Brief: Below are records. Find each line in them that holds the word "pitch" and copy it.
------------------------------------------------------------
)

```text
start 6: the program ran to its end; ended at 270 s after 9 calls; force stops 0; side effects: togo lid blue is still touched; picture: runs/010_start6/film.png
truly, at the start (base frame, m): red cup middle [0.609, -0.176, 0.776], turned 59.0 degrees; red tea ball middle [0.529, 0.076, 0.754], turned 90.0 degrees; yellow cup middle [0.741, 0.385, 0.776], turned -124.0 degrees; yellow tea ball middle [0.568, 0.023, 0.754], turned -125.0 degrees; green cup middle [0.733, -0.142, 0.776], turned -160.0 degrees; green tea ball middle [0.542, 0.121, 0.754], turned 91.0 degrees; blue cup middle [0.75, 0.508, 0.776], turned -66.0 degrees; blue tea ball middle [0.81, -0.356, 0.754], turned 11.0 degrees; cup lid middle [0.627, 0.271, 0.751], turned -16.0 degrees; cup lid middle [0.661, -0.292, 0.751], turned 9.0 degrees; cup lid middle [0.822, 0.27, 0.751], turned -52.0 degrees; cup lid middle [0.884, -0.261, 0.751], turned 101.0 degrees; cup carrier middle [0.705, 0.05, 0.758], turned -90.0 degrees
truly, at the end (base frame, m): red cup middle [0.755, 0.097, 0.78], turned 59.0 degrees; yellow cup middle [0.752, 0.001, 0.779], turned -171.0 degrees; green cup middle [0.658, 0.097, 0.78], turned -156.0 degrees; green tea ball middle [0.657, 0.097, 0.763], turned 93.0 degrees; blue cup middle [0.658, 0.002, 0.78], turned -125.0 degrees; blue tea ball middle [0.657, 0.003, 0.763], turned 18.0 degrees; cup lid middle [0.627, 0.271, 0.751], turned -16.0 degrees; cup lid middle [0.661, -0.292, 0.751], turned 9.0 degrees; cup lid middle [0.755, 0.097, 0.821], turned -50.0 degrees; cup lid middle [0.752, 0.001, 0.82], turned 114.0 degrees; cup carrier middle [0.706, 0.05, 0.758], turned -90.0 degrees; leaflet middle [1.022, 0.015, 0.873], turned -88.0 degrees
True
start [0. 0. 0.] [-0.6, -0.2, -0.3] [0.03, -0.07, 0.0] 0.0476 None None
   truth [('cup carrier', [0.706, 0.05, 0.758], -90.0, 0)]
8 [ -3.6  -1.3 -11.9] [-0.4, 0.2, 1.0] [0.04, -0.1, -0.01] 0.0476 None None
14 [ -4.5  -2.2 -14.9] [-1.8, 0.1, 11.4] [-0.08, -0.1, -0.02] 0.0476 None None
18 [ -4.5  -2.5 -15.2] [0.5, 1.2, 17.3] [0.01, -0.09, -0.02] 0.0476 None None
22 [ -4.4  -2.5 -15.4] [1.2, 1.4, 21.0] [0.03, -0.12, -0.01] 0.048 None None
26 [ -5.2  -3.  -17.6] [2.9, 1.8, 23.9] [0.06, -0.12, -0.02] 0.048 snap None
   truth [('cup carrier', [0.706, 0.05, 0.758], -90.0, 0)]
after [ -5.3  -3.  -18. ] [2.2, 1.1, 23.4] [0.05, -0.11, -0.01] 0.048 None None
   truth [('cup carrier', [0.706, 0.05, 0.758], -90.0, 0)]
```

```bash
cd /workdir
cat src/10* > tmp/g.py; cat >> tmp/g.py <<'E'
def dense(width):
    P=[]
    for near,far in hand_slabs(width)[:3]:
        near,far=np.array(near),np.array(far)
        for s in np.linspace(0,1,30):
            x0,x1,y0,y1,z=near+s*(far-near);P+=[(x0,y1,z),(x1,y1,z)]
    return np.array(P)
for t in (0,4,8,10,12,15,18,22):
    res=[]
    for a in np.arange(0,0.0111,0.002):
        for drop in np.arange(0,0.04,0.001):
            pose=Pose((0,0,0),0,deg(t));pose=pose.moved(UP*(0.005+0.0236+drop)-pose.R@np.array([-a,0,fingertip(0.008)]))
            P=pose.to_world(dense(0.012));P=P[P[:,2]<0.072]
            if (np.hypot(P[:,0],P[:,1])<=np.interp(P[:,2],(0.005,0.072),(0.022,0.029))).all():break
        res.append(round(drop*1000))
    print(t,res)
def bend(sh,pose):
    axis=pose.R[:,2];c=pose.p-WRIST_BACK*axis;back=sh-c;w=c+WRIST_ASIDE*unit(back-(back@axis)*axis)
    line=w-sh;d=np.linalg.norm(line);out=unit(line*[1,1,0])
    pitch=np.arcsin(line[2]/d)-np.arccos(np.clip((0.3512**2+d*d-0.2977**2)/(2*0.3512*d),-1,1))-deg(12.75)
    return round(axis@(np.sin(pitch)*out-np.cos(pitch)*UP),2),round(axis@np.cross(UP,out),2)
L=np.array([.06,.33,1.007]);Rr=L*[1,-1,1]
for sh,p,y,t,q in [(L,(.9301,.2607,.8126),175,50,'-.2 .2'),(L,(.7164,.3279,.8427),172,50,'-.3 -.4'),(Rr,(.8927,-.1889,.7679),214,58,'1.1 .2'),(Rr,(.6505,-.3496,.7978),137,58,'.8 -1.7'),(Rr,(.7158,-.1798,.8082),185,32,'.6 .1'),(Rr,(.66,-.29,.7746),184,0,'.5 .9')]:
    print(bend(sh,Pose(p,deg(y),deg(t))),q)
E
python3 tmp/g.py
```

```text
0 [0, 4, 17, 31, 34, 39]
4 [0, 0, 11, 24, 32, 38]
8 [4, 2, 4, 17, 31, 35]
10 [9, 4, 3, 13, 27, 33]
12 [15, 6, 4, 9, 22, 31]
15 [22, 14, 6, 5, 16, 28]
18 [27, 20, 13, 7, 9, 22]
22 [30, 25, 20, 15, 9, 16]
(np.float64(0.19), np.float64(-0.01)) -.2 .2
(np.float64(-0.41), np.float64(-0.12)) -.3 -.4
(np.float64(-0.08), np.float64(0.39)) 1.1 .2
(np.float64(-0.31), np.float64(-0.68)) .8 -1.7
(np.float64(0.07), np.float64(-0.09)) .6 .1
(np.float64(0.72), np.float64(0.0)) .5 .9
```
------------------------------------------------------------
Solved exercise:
    pitch=np.arcsin(line[2]/d)-np.arccos(np.clip((0.3512**2+d*d-0.2977**2)/(2*0.3512*d),-1,1))-deg(12.75)
    return round(axis@(np.sin(pitch)*out-np.cos(pitch)*UP),2),round(axis@np.cross(UP,out),2)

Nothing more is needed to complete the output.